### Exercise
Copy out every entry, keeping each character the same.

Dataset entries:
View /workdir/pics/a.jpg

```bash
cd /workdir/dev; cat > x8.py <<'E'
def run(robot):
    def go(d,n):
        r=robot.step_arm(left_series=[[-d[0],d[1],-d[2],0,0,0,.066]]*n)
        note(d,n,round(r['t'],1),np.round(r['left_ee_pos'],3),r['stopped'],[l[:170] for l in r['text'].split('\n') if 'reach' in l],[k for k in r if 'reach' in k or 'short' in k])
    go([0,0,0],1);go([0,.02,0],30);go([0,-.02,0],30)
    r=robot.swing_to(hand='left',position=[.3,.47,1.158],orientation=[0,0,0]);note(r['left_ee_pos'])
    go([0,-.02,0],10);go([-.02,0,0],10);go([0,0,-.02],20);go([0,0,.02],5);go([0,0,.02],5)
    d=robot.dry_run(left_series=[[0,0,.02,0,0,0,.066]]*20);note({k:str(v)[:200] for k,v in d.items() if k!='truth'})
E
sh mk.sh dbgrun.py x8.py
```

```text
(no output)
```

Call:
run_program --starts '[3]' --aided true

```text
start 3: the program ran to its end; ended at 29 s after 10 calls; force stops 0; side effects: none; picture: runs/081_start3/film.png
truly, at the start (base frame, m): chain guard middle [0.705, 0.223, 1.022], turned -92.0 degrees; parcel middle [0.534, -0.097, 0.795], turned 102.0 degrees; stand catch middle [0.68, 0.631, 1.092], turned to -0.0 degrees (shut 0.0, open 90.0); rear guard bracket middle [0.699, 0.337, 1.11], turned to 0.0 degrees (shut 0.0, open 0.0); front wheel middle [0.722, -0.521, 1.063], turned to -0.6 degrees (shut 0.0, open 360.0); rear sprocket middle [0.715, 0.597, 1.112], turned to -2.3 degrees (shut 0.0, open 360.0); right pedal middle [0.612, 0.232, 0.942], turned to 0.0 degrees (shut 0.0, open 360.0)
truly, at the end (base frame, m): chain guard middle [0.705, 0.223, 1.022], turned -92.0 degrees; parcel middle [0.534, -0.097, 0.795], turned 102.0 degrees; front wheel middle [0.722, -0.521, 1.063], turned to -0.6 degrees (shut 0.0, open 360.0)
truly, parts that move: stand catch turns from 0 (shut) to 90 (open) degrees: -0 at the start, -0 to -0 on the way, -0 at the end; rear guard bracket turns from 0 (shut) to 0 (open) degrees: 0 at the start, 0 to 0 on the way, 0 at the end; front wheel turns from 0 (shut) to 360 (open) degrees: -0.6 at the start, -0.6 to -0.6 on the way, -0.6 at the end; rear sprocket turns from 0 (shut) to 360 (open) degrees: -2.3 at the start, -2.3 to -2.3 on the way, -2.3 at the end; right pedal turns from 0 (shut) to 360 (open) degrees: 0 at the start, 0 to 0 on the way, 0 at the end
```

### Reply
View /workdir/pics/a.jpg

```bash
cd /workdir/dev; cat > x8.py <<'E'
def run(robot):
    def go(d,n):
        r=robot.step_arm(left_series=[[-d[0],d[1],-d[2],0,0,0,.066]]*n)
        note(d,n,round(r['t'],1),np.round(r['left_ee_pos'],3),r['stopped'],[l[:170] for l in r['text'].split('\n') if 'reach' in l],[k for k in r if 'reach' in k or 'short' in k])
    go([0,0,0],1);go([0,.02,0],30);go([0,-.02,0],30)
    r=robot.swing_to(hand='left',position=[.3,.47,1.158],orientation=[0,0,0]);note(r['left_ee_pos'])
    go([0,-.02,0],10);go([-.02,0,0],10);go([0,0,-.02],20);go([0,0,.02],5);go([0,0,.02],5)
    d=robot.dry_run(left_series=[[0,0,.02,0,0,0,.066]]*20);note({k:str(v)[:200] for k,v in d.items() if k!='truth'})
E
sh mk.sh dbgrun.py x8.py
```

```text
(no output)
```

Call:
run_program --starts '[3]' --aided true

```text
start 3: the program ran to its end; ended at 29 s after 10 calls; force stops 0; side effects: none; picture: runs/081_start3/film.png
truly, at the start (base frame, m): chain guard middle [0.705, 0.223, 1.022], turned -92.0 degrees; parcel middle [0.534, -0.097, 0.795], turned 102.0 degrees; stand catch middle [0.68, 0.631, 1.092], turned to -0.0 degrees (shut 0.0, open 90.0); rear guard bracket middle [0.699, 0.337, 1.11], turned to 0.0 degrees (shut 0.0, open 0.0); front wheel middle [0.722, -0.521, 1.063], turned to -0.6 degrees (shut 0.0, open 360.0); rear sprocket middle [0.715, 0.597, 1.112], turned to -2.3 degrees (shut 0.0, open 360.0); right pedal middle [0.612, 0.232, 0.942], turned to 0.0 degrees (shut 0.0, open 360.0)
truly, at the end (base frame, m): chain guard middle [0.705, 0.223, 1.022], turned -92.0 degrees; parcel middle [0.534, -0.097, 0.795], turned 102.0 degrees; front wheel middle [0.722, -0.521, 1.063], turned to -0.6 degrees (shut 0.0, open 360.0)
truly, parts that move: stand catch turns from 0 (shut) to 90 (open) degrees: -0 at the start, -0 to -0 on the way, -0 at the end; rear guard bracket turns from 0 (shut) to 0 (open) degrees: 0 at the start, 0 to 0 on the way, 0 at the end; front wheel turns from 0 (shut) to 360 (open) degrees: -0.6 at the start, -0.6 to -0.6 on the way, -0.6 at the end; rear sprocket turns from 0 (shut) to 360 (open) degrees: -2.3 at the start, -2.3 to -2.3 on the way, -2.3 at the end; right pedal turns from 0 (shut) to 360 (open) degrees: 0 at the start, 0 to 0 on the way, 0 at the end
```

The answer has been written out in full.